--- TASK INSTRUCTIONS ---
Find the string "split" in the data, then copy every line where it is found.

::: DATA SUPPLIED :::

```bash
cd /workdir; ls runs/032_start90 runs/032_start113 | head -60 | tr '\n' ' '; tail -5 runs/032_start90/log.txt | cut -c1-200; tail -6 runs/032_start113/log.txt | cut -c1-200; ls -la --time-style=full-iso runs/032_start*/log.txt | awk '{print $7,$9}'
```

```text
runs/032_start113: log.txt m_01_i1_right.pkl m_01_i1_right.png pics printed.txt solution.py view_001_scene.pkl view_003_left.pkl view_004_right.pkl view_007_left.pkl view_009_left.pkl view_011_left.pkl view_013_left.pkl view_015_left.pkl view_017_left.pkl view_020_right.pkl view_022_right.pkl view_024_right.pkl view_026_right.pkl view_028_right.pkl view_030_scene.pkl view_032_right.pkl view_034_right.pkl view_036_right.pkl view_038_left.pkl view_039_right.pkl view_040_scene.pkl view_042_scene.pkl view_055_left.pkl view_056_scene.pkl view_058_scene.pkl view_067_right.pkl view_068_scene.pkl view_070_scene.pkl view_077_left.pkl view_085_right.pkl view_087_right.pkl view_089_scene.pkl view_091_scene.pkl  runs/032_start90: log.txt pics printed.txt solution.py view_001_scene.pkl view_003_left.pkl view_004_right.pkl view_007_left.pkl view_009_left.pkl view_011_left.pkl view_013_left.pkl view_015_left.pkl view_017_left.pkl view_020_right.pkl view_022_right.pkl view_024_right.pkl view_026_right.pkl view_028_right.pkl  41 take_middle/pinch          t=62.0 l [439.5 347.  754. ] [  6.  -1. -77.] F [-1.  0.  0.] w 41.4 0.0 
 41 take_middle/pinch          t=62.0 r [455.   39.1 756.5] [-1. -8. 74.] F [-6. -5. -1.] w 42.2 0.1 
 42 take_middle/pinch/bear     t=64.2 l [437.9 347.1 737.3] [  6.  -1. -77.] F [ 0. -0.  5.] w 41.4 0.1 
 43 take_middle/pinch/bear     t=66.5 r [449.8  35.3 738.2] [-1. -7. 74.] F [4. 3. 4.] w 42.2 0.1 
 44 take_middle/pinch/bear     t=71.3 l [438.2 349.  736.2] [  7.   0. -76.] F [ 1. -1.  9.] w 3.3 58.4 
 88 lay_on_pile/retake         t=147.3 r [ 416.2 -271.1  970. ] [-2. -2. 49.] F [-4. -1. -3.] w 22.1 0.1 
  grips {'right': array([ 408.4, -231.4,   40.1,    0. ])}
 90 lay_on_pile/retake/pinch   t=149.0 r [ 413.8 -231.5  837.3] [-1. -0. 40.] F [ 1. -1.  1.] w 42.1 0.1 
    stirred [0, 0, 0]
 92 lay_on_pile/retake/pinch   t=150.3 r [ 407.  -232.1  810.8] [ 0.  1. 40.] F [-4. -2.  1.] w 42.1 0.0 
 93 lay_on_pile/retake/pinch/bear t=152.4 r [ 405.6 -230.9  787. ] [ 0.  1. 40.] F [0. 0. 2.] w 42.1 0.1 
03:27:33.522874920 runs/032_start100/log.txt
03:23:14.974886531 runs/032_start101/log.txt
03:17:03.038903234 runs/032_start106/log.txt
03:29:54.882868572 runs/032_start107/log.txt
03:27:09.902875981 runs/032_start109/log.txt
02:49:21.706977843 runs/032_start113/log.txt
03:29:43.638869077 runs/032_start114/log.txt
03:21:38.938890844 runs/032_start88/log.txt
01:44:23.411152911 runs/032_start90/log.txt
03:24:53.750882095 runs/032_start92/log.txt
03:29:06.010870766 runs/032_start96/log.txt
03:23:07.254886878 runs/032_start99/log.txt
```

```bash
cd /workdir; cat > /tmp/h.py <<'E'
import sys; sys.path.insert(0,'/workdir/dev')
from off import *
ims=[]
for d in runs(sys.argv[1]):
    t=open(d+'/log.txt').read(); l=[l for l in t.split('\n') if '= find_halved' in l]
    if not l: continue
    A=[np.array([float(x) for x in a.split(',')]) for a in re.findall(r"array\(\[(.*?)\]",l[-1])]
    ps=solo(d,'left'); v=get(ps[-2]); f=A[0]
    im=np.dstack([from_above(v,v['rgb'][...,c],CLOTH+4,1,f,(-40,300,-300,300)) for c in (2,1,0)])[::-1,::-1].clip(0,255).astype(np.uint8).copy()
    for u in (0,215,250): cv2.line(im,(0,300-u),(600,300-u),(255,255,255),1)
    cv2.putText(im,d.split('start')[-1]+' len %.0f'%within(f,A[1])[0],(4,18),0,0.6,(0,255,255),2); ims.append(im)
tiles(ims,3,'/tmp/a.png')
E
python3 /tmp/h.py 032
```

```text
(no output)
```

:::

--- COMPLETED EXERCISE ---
    t=open(d+'/log.txt').read(); l=[l for l in t.split('\n') if '= find_halved' in l]
    A=[np.array([float(x) for x in a.split(',')]) for a in re.findall(r"array\(\[(.*?)\]",l[-1])]
    cv2.putText(im,d.split('start')[-1]+' len %.0f'%within(f,A[1])[0],(4,18),0,0.6,(0,255,255),2); ims.append(im)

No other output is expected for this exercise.